Until the passage of President Obama’s health care law, Congress was the only entity allowed to change what Medicare paid physicians and other health care providers for treating Medicare patients. Now, unless the Supreme Court strikes down ObamaCare in its entirety in June, that power will be handed off to a group of unaccountable political appointees.
The Independent Payment Advisory Board (IPAB) created under Obama’s law consists of a 15-member committee designed to ration health care to seniors by lowering Medicare reimbursement rates. Unlike Congress, IPAB will be able to change the pay rates for Medicare services without having to worry about electoral ramifications.
Unless the Supreme Court finds Obama’s law unconstitutional in its entirety, the IPAB will remain in force, and the window for eliminating it is closing. The law established a window for Congressional repeal, where any bill to repeal IPAB must be introduced within the one-month period between January 1 and February 1, 2017. If introduced, it must be enacted by a three-fifths super-majority no later than August 15, 2017.
Medicare ‘Terminator’
According to Doug Perednia, a physician and author of Overhauling America’s Healthcare Machine: Stop the Bleeding and $ave Trillions, the IPAB was designed to be immune from political threats because the architects of the law believed the board should be free from accountability in order to make difficult and likely unpopular decisions undisturbed by representative politics.
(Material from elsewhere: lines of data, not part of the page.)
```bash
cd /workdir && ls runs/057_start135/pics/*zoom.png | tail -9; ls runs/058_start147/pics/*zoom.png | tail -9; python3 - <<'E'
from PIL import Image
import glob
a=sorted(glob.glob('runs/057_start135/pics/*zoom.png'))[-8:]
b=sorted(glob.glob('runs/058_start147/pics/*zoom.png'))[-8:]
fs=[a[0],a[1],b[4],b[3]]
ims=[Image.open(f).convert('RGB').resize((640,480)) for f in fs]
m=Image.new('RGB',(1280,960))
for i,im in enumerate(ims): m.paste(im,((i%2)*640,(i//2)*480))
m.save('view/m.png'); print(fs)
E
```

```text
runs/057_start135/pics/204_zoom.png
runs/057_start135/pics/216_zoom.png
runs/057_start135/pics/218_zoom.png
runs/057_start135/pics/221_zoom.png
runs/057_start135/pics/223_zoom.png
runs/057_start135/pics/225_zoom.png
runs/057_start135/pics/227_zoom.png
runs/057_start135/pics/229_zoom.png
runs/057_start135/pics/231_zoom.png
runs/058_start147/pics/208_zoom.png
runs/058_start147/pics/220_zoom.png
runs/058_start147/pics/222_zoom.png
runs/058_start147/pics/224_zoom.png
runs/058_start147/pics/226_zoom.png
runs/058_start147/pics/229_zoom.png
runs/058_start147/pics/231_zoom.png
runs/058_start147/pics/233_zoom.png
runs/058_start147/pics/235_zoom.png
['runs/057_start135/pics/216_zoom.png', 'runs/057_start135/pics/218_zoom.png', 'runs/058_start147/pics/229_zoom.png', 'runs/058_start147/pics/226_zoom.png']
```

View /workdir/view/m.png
“The IPAB is obligated to reduce Medicare spending by $500 billion. However, by law it has no means of doing so other than by reducing payments for the goods and services provided to beneficiaries. This amounts to rationing of care, but it’s a hidden, covert form of rationing. The benefits may still be available on paper, but there will be few clinicians who will be willing or able to provide them without facing financial ruin. Seniors will face long waits for these services if they can get them at all,” Perednia said.
According to Perednia, the decision to make the IPAB unaccountable serves another important purpose: It insulates Congress, which was more than happy to hand off the decision-making power to an unelected, unaccountable board.
Members of Congress are thus the real and intended beneficiaries of this approach, Perednia says, as they will be free to decry the devastation caused by the Board while explaining they are powerless to do anything about it. In that respect, he says, the law was carefully designed.
“The Obama administration and the Democratic majority in Congress specifically prohibited future legislators from eliminating the Board except during a one-month period in 2017. In that sense they crafted the perfect ‘Terminator’ for Medicare: Autonomous, unaccountable, destructive, and yet nearly impossible to kill,” Perednia said.
Bureaucrats Know Best
Scott Gottlieb, a resident fellow at the American Enterprise Institute, testified at a recent hearing before the House Energy & Commerce Committee that under IPAB the ability of health care providers to offer care to patients will be affected by reimbursements being cut for particular services. He also predicted payments to doctors and other health care providers will be driven so low in some settings that certain services won’t be available because physicians won’t be available to take patients.
“We need to have an open, rigorous, and transparent process for making these decisions. IPAB, instead, aims to freeze stakeholders out of this process,” Gottlieb said.
Devon Herrick, a senior fellow and health economist for the National Center for Policy Analysis, agrees, saying IPAB serves a political role rather than an economic or medical purpose.
“IPAB was created because politicians in Washington specifically believe that individuals and doctors cannot make sound medical choices. Instead of empowering doctors and patients, Washington thinks fifteen unelected, unaccountable bureaucrats know better,” said Herrick.
Comparative Effectiveness Enforcement
Dr. Roger Stark, a physician and policy analyst for the Washington Policy Center, says IPAB is essentially the tool the government will use to carry out comparative effectiveness research (CER), which is designed to inform health-care decisions by providing evidence on the effectiveness, benefits, and harms of different treatment options.
“Of course, the ‘best practices’ will be based on cost, not necessarily what is best for the patient,” said Stark. “About 50 percent of ObamaCare is financed by a $580 billion cut to Medicare over the next 10 years. The IPAB is critical to deciding how health care for our seniors is rationed so costs can be contained.”
Lowered Reimbursements, Longer Wait Times
Jonathan Ingram, a health care policy analyst for the Illinois Policy Institute, notes Obama’s law authorizes IPAB to cut Medicare reimbursement rates. The kicker is that in many cases, reimbursement rates are already below the cost to deliver services.
“When IPAB lowers these rates, doctors may choose to opt out of Medicare altogether, leaving seniors with few options to receive quality care. As the baby boom population ages and more doctors opt out, more and more patients will be competing for fewer and fewer doctors willing to see them,” said Ingram.
“We’ve already seen this happen in Medicaid, the federal health program for the poor. Even when those on Medicaid can get an appointment, they’re forced to wait months to actually see the doctor,” Ingram said. “We’ve already seen the future IPAB promises. It’s not just ugly, it’s deadly.”